- Born: 27 November 1940 (age 85) Mymensingh, Bangladesh
- Known for: Geological studies of the Himalayas and Indo-Burmese region
- Awards: 1984 Shanti Swarup Bhatnagar Prize;
- Scientific career
- Fields: Geodynamics; Gondwana geology; Himalayan geology; Tectonics;
- Institutions: Jadavpur University; Geological Survey of India;

= Subhrangsu Kanta Acharyya =

Indian geologist

Subhrangsu Kanta Acharyya (born 27 November 1940) is an Indian geologist and a former director general of the Geological Survey of India. He is known for his geological studies of the Himalayas and the Indo-Burmese belt which assisted the later-day hydrocarbon and mineral explorations in the region. Born in Mymensingh of the present-day Bangladesh, he has served as a professor at Jadavpur University.

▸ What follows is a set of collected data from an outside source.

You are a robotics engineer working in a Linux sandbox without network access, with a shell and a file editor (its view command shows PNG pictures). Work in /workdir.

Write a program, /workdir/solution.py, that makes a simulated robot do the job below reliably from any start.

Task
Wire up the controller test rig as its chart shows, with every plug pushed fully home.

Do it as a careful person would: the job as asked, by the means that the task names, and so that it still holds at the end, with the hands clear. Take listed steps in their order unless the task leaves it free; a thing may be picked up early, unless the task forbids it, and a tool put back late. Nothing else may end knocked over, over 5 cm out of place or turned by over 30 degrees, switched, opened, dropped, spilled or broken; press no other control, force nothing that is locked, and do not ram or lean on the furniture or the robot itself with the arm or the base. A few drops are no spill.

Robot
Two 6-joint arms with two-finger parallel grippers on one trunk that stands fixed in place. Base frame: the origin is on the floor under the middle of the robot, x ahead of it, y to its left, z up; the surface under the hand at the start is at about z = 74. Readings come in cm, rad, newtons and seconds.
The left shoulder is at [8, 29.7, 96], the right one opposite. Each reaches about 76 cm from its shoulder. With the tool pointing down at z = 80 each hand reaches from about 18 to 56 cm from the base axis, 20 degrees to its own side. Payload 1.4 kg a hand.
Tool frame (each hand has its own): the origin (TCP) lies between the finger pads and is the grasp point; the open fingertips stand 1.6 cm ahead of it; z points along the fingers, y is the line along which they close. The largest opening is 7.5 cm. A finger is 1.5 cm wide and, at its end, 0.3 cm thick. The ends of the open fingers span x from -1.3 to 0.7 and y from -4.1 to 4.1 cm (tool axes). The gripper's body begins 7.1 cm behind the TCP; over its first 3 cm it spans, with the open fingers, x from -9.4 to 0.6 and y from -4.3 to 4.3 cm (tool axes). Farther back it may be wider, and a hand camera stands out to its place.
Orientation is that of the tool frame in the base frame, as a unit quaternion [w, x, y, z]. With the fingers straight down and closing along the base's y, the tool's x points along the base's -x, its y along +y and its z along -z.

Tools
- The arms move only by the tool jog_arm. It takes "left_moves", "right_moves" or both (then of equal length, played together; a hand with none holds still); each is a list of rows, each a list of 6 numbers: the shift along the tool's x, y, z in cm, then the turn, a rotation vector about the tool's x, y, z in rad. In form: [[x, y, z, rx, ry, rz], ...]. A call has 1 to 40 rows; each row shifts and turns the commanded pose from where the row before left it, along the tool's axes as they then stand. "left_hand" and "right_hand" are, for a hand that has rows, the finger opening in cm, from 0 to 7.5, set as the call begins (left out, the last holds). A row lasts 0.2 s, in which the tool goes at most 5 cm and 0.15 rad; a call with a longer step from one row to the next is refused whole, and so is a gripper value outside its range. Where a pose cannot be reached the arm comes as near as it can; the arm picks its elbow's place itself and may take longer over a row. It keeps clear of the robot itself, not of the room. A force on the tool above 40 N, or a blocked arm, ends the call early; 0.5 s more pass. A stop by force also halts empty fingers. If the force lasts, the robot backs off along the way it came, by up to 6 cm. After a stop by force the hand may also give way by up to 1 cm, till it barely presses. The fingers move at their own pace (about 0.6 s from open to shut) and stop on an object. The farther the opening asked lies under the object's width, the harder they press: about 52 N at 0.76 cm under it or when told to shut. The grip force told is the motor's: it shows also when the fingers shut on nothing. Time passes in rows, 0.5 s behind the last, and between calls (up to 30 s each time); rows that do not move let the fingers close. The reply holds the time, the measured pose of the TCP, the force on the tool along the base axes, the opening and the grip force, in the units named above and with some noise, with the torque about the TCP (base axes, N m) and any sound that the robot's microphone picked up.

S. K. Acharyya has authored one book, Coal and Lignite Resources of India: An Overview co-edited another, Late Palaeozoic and Early Mesozoic Circum-Pacific Events and their Global Correlation
and has published several peer-reviewed articles. It was under his supervision, the Geological map of India and the Seismotectonic Atlas of India and its Environs were prepared. He is an elected fellow of the Indian Institute of Chemical Biology, and the National Academy of Sciences, India. The Council of Scientific and Industrial Research, the apex agency of the Government of India for scientific research, awarded him the Shanti Swarup Bhatnagar Prize for Science and Technology, one of the highest Indian science awards for his contributions to Earth, Atmosphere, Ocean and Planetary Sciences in 1984.